Мは今村と並んで座った。どっちが窓かはジャンケンで決めて今村が窓側になった。木下さんは女子の先輩と並んで座った。先頭車両だが、運転席との仕切りにはカーテンが下ろされていた。それはトンネルが多いので仕方なかった。前方の視界よりもスピードメーターのほうが気になるが、感覚的には30キロ前後だった。

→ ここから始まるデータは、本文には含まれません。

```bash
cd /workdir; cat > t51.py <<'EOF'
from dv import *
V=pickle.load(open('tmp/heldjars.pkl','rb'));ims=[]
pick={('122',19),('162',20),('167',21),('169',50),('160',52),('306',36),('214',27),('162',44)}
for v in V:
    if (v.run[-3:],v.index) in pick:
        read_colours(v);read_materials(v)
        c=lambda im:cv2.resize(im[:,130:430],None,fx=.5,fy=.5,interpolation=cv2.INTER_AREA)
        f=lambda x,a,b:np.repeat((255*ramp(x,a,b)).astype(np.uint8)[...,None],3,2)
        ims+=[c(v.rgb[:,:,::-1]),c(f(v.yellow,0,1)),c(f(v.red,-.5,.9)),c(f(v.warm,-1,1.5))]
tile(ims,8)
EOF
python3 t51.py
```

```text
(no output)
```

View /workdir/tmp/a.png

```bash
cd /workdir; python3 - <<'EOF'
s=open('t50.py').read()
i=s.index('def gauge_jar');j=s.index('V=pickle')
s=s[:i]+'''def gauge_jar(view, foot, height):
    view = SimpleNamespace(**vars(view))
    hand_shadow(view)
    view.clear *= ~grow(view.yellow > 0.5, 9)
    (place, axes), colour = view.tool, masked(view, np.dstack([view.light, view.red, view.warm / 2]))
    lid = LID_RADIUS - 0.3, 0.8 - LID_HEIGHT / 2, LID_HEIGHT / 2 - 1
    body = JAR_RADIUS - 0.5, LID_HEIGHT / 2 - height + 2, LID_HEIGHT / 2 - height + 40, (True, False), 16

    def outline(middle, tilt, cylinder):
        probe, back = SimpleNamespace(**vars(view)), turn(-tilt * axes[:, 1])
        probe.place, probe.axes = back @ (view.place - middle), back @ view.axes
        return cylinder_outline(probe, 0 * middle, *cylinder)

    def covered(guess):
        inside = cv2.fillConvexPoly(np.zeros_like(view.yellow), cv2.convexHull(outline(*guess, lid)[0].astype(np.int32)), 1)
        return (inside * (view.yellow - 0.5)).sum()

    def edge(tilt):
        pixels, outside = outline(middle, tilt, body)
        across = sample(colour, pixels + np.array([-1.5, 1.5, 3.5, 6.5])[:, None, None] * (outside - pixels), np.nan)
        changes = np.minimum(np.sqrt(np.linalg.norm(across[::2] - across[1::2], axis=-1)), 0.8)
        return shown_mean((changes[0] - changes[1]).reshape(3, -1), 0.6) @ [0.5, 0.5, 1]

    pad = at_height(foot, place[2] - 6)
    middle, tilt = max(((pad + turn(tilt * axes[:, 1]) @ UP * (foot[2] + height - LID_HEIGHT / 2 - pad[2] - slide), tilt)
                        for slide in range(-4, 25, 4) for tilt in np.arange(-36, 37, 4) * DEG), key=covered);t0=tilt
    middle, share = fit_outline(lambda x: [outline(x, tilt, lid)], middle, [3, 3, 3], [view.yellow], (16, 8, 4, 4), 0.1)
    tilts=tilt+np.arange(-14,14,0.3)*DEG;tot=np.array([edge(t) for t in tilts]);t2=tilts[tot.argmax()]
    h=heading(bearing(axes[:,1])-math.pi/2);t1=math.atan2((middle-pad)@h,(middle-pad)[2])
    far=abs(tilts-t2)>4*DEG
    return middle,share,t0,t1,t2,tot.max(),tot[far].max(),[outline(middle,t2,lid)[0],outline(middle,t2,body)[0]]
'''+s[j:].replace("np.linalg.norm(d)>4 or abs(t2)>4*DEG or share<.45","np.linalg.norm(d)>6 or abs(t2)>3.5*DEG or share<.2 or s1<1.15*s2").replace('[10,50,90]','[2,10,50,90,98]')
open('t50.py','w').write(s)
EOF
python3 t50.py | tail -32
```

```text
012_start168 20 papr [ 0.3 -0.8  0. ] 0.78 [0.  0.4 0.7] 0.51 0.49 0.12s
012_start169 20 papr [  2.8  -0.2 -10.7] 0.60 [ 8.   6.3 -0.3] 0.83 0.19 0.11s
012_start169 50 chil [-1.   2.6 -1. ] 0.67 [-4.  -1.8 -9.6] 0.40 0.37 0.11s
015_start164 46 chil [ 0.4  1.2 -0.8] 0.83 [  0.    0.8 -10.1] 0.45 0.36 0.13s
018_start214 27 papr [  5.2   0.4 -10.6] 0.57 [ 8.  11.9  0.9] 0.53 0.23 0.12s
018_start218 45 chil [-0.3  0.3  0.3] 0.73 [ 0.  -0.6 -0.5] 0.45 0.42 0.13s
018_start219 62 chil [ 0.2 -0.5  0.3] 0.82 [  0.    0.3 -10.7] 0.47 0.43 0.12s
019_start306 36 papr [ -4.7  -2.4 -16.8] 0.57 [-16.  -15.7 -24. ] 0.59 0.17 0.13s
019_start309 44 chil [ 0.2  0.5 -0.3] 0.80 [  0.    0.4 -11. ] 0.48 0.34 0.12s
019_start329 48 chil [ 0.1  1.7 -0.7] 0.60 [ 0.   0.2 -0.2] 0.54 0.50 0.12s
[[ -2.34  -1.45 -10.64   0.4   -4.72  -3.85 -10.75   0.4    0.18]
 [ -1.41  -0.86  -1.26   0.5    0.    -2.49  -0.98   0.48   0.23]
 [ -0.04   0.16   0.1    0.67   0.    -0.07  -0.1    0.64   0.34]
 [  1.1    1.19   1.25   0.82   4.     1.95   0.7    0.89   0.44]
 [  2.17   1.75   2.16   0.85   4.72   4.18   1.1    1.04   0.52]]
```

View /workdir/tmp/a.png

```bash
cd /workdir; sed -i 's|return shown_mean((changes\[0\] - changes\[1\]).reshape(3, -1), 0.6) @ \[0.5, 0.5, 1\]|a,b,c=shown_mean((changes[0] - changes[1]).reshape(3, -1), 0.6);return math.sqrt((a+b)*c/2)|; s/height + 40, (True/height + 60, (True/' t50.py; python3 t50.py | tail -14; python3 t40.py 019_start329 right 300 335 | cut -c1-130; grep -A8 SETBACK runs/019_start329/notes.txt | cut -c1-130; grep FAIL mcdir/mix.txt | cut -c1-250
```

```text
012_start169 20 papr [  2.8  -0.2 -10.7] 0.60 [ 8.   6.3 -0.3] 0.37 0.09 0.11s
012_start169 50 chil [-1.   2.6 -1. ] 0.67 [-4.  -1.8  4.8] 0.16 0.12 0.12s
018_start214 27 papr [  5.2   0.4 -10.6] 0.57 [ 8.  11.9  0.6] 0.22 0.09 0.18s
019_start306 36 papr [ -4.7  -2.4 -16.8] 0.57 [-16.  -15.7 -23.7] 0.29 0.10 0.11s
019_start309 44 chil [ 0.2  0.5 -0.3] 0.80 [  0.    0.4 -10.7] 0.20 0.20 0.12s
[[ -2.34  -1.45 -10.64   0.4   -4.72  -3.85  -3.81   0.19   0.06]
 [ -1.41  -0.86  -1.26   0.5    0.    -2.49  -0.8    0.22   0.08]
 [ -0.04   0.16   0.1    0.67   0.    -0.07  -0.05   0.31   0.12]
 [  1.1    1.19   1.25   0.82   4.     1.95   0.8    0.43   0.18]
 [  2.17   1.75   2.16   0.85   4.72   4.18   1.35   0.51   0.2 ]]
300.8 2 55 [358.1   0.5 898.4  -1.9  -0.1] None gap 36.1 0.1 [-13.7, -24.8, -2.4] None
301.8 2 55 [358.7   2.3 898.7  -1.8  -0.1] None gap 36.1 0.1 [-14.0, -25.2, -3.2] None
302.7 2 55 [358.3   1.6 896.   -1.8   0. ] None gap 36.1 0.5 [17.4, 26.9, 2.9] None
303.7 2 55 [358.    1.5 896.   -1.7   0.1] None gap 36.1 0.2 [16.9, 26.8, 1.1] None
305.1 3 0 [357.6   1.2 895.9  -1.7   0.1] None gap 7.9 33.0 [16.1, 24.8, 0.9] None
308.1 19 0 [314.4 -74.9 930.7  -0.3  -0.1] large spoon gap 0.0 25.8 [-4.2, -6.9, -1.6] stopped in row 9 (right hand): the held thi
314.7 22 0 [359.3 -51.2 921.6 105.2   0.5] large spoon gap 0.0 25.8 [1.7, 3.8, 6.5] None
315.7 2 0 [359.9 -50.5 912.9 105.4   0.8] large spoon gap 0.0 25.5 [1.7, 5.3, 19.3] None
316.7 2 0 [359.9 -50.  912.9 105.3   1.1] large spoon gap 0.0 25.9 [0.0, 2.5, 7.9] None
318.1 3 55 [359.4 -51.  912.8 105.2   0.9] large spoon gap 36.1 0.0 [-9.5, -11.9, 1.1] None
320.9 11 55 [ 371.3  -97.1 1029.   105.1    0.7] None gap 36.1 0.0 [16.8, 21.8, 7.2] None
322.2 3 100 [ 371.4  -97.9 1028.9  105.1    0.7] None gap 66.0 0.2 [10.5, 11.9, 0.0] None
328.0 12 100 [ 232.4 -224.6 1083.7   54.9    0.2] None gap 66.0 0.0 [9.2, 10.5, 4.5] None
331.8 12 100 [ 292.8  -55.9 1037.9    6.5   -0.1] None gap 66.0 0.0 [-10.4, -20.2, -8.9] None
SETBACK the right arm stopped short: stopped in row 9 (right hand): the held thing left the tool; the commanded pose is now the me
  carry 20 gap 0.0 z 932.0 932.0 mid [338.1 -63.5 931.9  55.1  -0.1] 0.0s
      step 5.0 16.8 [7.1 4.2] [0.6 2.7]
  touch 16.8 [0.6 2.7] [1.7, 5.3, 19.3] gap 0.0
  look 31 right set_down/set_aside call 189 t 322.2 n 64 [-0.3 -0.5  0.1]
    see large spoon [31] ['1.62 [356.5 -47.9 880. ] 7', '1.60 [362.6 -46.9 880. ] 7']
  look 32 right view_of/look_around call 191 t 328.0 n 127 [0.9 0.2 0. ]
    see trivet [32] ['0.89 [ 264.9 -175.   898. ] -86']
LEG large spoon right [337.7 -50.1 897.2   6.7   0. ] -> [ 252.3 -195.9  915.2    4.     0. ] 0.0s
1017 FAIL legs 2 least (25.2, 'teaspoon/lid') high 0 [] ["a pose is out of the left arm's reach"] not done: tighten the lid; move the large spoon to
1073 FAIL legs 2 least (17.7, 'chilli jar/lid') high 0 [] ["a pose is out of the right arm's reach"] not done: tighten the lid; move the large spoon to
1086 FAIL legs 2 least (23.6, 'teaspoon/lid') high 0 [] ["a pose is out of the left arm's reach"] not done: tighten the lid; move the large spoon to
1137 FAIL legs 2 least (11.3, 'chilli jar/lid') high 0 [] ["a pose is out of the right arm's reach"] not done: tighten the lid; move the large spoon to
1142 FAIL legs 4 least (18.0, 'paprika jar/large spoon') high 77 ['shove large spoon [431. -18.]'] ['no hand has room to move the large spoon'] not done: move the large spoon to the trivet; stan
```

Мと今村、木下さんともう一人の三年生が新今宮で国鉄に乗り換えた。四人とも国鉄大阪駅を通るのでこのほうがコスト的には安くつくからである。ループは外回りのホームに行った。奈良からの快速が到着して四人がけのボックスに腰を下ろした。三年生が進行方向の窓側でその向かい側に木下さん、今村が三年生の横に座って、Мは両足を通路側にはみ出す格好をした。
「ちょっと奇妙なグループに見えるだろうなぁ」
三年生が苦笑を浮かべた。車内は座席が半分くらい埋まっている程度である。周りの四人がけは一人または斜向かいに二人というような感じである。
「新快速だったら難しいですよね」
今村が応じた。こちらは背もたれを動かして向きを変える二人がけが並んでいた。Мはクリームの車体に茶色い帯を入れたその電車には高校の練習試合で姫路に行ったときに乗っただけである。
大阪駅に着くと南口の27階ビルの展望室に立ち寄った。今村は紀伊国屋書店に向かい、三年生は東海道線の京都方面、木下さんは神戸方面である。